On the issue of children of war, Caloy and I allowed ourselves to be our age. In our forty years in this country, we have never known a time when there was no war or the imminent threat of it. Forty years old, and Caloy has moved from being a firebrand (well, he doesn't smoke anymore) enough to wearily entertain the wish for a more humane war. Forty years old and I'm still a smoking termagant sometimes. To my mind, war is a lot of things. Sometimes it is necessary, sometimes it is justifiable. Never is it humane. So tell me, is there a humane way to kill?
In these forty years, all the sides that propagate war or play in its theater have spoken, yet the children have remained silent, for who indeed speaks for the children?
Children of war experience geographical dislocation, loss of social support, and disruption of family life and normal routine, often in a radically devastating manner. An adult would find that situation destabilizing at the very least. How much more the child? It would be to the interest of the child to be given professional help in processing his war experience and for his family life to normalize at the soonest possible time. In the Philippines, however, this is easier said than done.
To begin with, there are contending paradigms in how experts view children's experience of war trauma and how best to process it. Is war trauma like a terminal illness — in which case it scars the child for life whatever you do — or is it like a virulent flu that devastates one for some time and yet could actually be wrestled to the ground such that one can move on and be a productive, empowered adult in the future?
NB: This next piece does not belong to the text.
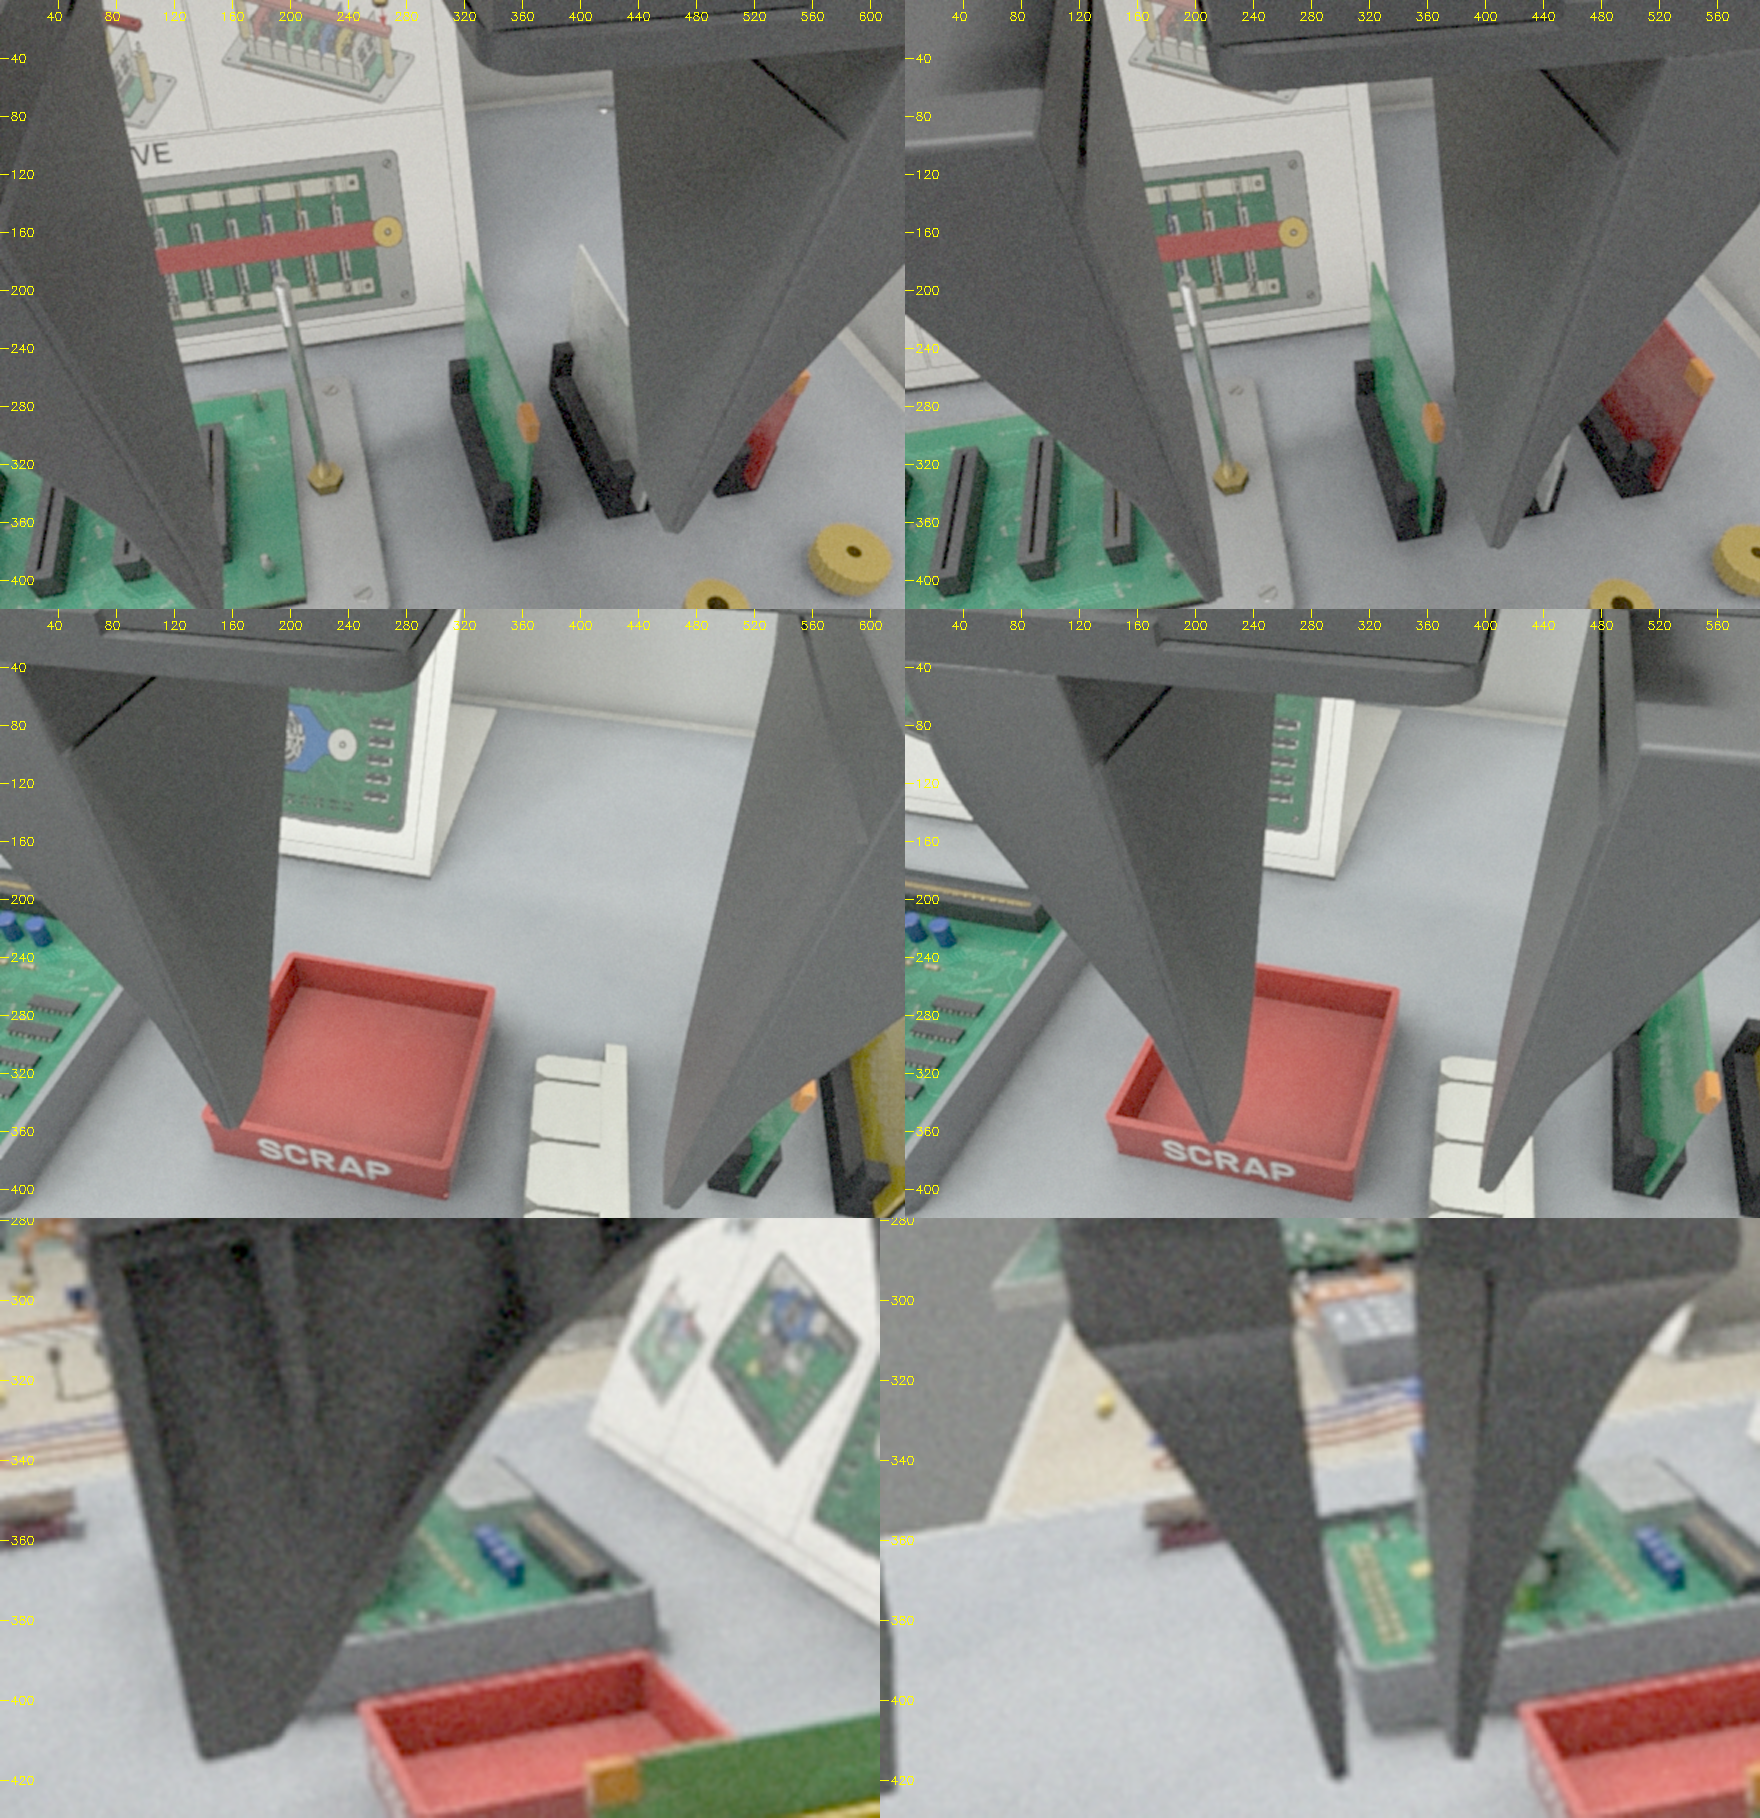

Are children of war walking time bombs that would propagate the culture of war, are they victims that would eventually end up filling a role in the cycle of abuse, or are they emerging creative and rational individuals who can benefit from efforts at rehabilitation?
My bias is indeed for the latter. As a psychologist, I work on the assumption that most children are resilient and that with the right intervention, traumatic experiences could be put in perspective and overcome. But psychosocial interventions ought to recognize individual differences. There are no set menus for dealing with war trauma. Sociocultural factors and the complexity of the developmental processes impact on coping and resilience. In this way, the relationship between the stressor and the outcome depends on many factors, to include but not limited to the child's previous experience, perception of the event, coping skills, and social support.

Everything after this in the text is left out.